I decided to go to the café for a cup of tea … waited in the queue behind a man with a big tarboosh on his head.
‘Cup of tea, please, luv,’ I asked. I sat in a corner table. The tea was foul. It tasted of dish water. I tipped it into a plant pot and I almost expected the plant to die. I sat there for a few minutes admiring the well grown plants, in particular the pennyroyal.
I was wondering whether I should check if the man was alright but decided that it was uncongenial to my timetable.
‘That hospital is busy,’ I thought as I walked down the road.
Usquebaugh, tegument, pneumatology, tarboosh, uncongenial? What really jumps out at us, though, is such an early use of subject matter that would arise again in the early nineties. ‘Pennyroyal Tea’ was a Nirvana song covered by the Manics on their last tour with Richey.

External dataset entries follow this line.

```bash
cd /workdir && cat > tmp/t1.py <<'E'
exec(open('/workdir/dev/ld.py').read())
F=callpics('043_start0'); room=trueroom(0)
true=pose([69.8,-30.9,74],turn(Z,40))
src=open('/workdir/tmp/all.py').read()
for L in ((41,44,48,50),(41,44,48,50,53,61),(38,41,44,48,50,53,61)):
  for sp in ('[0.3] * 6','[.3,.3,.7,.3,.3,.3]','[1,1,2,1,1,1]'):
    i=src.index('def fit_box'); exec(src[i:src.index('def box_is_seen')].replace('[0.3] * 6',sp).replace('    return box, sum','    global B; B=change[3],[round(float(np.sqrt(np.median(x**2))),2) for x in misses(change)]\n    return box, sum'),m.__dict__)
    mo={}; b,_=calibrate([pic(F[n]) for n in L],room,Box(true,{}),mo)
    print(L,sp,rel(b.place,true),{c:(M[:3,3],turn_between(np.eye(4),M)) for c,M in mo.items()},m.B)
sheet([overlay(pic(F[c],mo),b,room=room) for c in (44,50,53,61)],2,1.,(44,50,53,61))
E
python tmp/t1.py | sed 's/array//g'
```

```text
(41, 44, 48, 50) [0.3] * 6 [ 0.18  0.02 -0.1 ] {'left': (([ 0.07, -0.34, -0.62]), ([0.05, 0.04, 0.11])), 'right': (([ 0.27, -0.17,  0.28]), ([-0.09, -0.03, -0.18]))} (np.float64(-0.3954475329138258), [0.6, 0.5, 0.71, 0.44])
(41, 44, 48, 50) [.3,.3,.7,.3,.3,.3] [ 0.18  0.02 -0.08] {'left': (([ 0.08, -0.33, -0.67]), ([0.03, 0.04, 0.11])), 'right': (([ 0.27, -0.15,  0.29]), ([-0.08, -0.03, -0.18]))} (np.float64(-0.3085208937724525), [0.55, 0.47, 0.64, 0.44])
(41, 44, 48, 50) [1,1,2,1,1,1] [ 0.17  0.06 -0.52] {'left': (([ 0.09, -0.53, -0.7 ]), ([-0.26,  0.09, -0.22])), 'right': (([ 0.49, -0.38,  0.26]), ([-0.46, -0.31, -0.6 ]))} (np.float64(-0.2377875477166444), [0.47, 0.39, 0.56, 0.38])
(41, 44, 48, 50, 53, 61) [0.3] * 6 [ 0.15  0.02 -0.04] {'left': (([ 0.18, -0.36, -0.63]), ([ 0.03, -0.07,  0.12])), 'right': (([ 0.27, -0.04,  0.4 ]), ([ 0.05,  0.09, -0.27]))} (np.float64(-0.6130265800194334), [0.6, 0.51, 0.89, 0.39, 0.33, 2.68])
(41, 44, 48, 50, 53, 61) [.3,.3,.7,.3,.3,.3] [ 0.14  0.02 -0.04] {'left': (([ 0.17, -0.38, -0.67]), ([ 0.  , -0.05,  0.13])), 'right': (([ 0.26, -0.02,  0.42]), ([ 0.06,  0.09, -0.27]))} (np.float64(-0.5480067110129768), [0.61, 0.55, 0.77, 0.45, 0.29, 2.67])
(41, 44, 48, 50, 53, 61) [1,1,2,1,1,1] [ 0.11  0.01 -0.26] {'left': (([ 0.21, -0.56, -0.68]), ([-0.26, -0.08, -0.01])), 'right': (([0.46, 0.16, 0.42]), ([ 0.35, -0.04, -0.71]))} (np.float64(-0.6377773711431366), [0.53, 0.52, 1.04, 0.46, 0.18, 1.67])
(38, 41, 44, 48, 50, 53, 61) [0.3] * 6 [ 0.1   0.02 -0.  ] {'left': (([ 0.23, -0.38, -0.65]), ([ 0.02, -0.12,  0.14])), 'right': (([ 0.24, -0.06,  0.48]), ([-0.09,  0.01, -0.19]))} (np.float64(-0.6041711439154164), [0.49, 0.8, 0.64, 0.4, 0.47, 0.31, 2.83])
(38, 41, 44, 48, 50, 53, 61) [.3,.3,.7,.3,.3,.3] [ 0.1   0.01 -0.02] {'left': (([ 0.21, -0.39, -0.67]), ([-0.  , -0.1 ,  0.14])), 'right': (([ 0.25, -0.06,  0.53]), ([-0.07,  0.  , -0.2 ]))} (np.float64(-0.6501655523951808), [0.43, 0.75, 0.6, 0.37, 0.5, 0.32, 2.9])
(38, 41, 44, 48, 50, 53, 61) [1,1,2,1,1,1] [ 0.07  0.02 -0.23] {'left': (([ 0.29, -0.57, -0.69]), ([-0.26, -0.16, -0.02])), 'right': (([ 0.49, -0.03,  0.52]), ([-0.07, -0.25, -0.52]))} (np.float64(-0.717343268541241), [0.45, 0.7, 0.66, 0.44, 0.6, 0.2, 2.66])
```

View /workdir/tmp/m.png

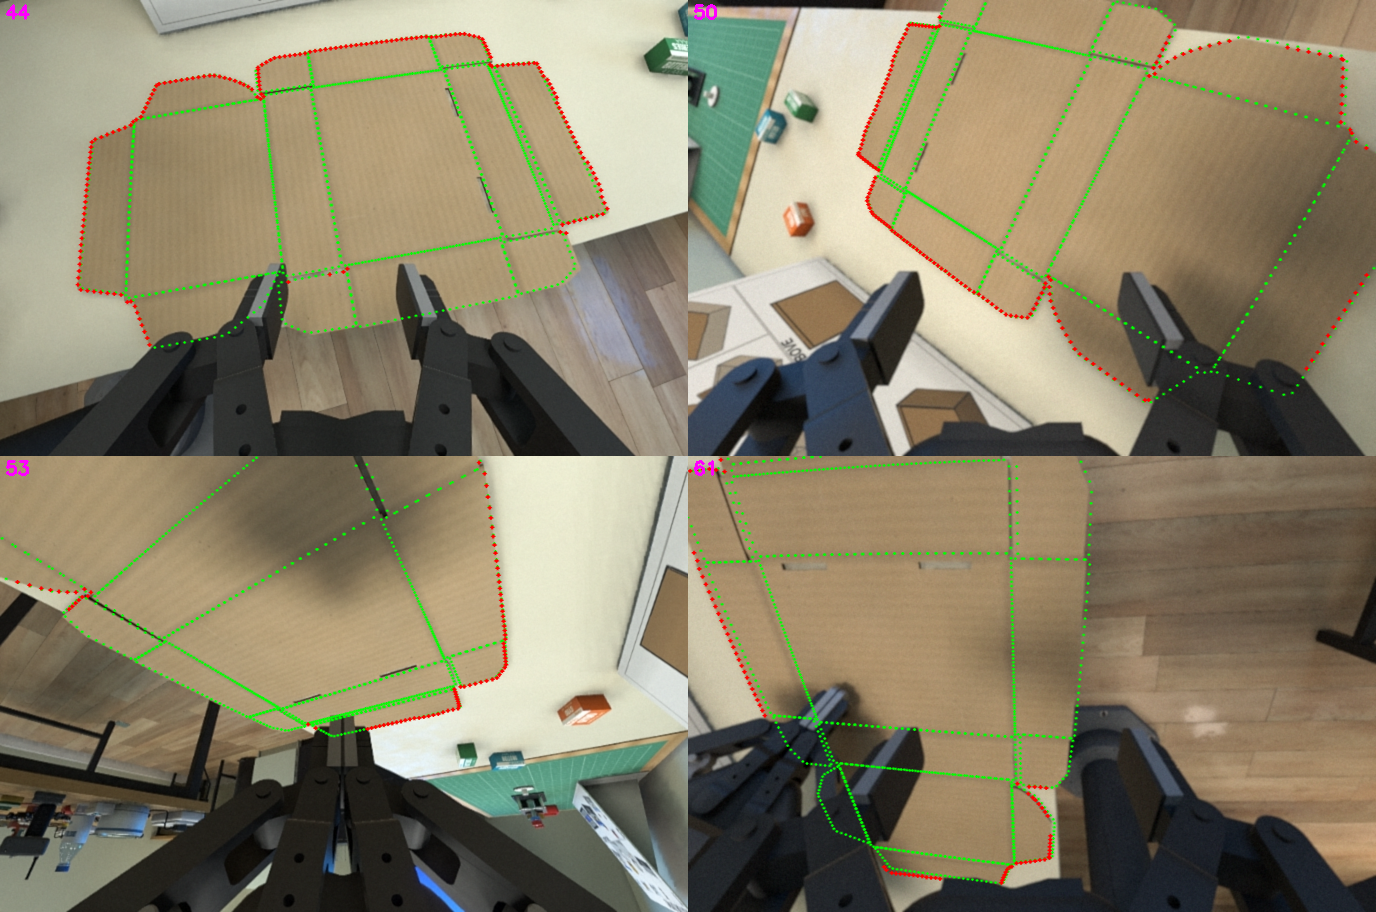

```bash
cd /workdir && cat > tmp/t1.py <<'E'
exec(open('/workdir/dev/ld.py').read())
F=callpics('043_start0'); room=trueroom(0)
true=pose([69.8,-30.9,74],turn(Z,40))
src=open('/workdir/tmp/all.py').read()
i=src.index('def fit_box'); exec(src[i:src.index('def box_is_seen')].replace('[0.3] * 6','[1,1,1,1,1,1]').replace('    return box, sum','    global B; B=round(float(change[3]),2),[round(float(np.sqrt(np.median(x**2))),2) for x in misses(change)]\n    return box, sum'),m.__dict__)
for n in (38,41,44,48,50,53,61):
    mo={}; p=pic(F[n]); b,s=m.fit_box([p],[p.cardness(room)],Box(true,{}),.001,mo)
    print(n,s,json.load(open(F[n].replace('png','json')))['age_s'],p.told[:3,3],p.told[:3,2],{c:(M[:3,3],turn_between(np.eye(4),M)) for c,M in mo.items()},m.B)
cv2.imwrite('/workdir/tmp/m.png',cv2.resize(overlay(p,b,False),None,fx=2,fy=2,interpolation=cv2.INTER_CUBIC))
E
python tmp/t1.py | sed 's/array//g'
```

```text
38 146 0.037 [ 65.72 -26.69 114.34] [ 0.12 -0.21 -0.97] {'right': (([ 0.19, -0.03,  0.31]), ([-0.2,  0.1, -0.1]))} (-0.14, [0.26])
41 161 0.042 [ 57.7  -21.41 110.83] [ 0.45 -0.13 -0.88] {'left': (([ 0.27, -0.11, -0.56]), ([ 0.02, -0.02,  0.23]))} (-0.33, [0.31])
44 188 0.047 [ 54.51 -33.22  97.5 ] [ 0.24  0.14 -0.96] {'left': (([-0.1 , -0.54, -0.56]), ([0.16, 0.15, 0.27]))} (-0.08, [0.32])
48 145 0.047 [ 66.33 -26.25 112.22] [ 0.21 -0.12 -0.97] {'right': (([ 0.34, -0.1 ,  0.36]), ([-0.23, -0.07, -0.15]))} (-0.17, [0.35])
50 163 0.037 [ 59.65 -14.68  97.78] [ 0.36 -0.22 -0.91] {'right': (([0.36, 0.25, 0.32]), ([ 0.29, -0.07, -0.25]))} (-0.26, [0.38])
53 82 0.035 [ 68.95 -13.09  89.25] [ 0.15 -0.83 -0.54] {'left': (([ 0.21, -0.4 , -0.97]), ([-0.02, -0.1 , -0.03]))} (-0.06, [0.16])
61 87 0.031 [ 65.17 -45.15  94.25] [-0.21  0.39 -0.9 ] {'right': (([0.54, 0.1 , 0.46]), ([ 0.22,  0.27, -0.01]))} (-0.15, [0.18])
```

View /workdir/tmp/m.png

The mention of pneumatology is very apt, considering Richey’s late obsessions with matters spiritual. Likewise the fact that there is a man having his stitches removed – presaging the scene, known to anyone familiar with Manic Street Preachers history, when Richey attended hospital after the ‘4 REAL’ incident. The bottle of booze. The lectures inside the mental ward, conjuring images of his stay at the Priory 12 years later. Reading it has a startling effect, and there is plenty more.